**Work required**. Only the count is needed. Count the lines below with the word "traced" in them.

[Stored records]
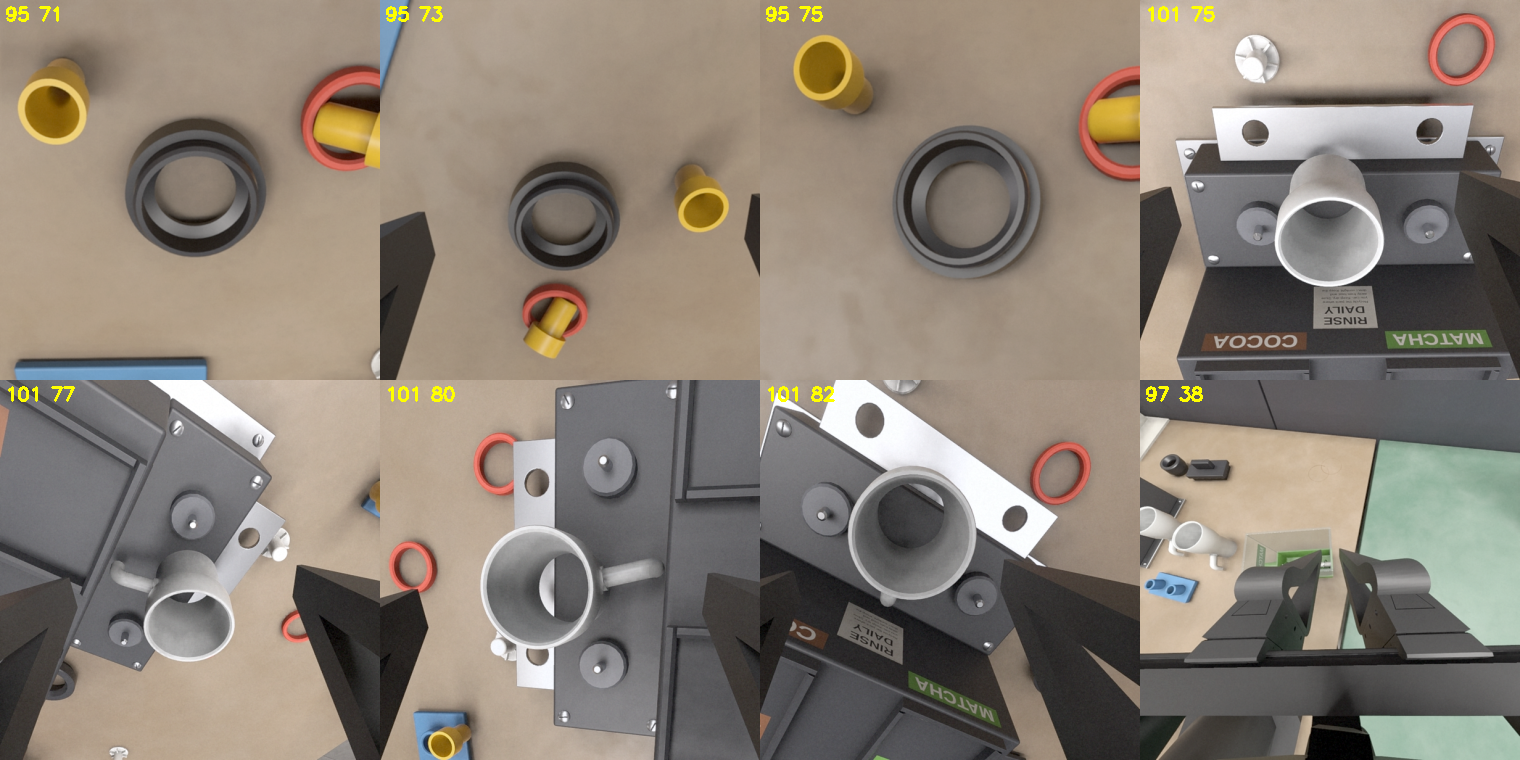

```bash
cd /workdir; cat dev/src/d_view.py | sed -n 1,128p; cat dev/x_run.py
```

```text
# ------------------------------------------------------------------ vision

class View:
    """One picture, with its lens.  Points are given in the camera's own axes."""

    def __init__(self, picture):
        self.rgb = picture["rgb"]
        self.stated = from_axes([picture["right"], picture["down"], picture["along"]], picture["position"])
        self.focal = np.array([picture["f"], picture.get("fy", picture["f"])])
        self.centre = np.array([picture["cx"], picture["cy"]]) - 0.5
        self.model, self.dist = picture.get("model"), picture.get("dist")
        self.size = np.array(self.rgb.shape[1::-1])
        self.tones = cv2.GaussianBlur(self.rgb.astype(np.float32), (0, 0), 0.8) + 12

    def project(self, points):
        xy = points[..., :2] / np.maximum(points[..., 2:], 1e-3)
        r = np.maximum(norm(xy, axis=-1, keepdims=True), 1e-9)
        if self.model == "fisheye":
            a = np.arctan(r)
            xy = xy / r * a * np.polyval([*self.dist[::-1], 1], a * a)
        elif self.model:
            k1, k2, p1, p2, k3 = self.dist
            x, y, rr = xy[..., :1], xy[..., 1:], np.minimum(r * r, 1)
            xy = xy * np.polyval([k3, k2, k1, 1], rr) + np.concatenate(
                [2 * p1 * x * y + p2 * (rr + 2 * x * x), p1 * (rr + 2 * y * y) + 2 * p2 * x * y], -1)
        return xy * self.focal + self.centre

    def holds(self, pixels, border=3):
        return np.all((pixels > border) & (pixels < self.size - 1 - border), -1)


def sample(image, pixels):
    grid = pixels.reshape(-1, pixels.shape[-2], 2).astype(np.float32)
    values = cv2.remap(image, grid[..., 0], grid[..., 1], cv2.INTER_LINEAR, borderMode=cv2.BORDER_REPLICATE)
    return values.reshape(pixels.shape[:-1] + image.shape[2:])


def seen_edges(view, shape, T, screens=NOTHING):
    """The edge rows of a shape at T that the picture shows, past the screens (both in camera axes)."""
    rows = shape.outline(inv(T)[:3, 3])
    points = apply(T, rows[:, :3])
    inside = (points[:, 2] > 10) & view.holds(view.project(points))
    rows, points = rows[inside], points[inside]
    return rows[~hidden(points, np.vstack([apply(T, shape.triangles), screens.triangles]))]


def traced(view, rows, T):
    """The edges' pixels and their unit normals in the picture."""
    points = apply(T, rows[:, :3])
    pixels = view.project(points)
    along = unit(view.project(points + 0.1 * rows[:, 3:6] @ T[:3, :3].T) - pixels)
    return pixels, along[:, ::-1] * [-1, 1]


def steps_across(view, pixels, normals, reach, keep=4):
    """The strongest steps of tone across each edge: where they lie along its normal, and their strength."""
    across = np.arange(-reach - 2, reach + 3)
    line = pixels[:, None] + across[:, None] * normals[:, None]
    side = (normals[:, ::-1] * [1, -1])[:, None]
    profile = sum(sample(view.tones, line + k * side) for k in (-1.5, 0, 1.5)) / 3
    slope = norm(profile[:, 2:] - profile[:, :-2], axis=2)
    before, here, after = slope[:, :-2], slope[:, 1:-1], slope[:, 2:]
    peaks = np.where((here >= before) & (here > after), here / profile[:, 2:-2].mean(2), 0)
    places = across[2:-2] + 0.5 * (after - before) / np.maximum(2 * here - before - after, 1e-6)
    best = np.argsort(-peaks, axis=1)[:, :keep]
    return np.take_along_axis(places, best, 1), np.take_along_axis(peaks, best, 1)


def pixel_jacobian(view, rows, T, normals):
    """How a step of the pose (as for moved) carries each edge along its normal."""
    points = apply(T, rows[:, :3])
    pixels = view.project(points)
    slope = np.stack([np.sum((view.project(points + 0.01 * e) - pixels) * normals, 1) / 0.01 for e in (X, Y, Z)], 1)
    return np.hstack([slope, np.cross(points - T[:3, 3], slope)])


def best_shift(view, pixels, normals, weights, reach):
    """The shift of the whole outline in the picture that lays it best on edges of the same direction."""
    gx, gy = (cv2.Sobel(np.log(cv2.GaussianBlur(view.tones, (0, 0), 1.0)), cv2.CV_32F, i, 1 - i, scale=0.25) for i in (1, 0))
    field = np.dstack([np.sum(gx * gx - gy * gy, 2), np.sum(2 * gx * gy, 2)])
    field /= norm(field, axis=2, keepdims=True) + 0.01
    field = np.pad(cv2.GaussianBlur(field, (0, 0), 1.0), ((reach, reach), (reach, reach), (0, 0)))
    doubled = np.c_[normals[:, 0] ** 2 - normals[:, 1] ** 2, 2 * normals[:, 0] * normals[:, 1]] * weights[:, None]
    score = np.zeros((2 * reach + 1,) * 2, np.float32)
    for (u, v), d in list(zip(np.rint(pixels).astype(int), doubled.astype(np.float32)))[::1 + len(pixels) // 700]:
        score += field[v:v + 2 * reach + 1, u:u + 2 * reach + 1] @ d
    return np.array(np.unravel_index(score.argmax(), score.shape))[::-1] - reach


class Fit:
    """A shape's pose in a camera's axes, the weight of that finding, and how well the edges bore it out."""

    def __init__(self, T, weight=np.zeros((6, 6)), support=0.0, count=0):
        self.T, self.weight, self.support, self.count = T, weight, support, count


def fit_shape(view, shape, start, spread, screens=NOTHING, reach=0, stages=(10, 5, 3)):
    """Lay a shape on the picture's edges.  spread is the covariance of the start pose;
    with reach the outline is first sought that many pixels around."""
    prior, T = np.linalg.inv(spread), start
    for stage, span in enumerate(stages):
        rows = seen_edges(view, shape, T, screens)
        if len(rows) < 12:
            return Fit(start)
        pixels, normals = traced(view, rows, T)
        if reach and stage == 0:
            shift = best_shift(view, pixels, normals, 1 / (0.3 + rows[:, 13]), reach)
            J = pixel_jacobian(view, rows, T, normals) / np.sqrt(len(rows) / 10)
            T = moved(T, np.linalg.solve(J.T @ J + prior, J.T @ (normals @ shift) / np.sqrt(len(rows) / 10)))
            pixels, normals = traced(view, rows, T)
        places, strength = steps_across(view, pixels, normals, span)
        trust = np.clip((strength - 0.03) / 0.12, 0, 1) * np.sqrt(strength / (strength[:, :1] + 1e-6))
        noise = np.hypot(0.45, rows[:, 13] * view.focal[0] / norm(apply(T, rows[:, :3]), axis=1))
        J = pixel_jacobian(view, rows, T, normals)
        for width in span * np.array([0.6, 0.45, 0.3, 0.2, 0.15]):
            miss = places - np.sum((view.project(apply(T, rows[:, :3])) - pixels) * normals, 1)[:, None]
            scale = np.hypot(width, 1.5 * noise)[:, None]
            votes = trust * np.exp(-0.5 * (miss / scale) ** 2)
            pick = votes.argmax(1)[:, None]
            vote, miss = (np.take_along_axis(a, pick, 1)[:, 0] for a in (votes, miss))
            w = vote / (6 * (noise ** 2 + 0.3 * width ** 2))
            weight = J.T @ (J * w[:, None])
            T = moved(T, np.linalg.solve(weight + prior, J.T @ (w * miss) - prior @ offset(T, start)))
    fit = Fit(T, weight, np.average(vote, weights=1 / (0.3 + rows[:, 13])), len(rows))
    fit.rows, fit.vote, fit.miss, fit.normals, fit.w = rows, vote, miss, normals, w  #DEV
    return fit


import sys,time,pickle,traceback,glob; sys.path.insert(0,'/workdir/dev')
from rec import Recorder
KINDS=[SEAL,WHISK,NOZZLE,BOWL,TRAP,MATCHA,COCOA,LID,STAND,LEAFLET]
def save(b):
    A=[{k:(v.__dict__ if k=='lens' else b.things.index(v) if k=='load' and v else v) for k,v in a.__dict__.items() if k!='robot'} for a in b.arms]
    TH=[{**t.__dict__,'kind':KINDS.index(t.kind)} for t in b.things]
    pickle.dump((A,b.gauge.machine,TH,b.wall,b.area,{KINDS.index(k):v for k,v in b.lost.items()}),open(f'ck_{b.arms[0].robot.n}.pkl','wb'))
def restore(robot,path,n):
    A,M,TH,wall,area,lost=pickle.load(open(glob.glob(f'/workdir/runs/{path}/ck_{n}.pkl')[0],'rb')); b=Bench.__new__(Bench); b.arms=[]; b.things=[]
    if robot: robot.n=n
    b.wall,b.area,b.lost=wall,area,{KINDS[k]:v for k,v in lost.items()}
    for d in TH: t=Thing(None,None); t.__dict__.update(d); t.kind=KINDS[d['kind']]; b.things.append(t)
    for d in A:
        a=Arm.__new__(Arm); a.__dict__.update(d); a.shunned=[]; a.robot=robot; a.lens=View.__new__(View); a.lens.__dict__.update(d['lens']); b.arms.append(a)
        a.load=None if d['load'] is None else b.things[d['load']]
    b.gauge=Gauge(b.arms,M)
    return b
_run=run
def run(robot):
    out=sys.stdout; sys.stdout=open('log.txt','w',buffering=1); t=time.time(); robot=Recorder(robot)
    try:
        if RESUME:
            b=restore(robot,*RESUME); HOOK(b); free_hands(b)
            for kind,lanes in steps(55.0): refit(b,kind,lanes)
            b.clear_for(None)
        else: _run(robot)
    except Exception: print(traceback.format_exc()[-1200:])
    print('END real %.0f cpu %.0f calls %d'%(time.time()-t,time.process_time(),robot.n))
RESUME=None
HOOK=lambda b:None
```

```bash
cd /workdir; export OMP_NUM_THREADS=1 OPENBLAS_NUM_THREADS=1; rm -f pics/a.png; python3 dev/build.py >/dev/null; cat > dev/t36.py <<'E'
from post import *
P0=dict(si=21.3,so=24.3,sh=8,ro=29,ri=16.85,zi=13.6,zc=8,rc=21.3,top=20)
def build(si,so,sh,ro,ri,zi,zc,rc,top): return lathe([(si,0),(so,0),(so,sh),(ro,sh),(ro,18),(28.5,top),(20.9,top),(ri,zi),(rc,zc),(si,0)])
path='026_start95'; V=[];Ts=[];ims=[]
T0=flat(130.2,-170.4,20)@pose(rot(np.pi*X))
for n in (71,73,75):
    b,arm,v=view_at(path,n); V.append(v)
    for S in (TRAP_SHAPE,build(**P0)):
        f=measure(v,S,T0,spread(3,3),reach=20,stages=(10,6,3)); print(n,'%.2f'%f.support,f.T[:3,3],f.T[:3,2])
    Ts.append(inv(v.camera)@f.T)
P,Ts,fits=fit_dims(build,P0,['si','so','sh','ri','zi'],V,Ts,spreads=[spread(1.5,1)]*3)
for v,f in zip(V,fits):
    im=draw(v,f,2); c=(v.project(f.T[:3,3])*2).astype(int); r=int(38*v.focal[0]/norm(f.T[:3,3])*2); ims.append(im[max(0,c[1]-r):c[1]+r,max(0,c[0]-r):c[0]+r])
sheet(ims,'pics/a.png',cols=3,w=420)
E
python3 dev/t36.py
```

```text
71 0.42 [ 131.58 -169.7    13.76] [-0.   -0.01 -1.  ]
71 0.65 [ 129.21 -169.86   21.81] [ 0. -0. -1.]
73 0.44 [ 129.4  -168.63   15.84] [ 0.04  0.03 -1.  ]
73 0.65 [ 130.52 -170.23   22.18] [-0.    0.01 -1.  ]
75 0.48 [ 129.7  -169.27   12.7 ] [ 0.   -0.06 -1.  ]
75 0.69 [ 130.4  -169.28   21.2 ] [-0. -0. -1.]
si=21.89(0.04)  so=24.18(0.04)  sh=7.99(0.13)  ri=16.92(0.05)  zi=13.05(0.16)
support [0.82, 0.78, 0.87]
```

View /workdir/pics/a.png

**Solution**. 3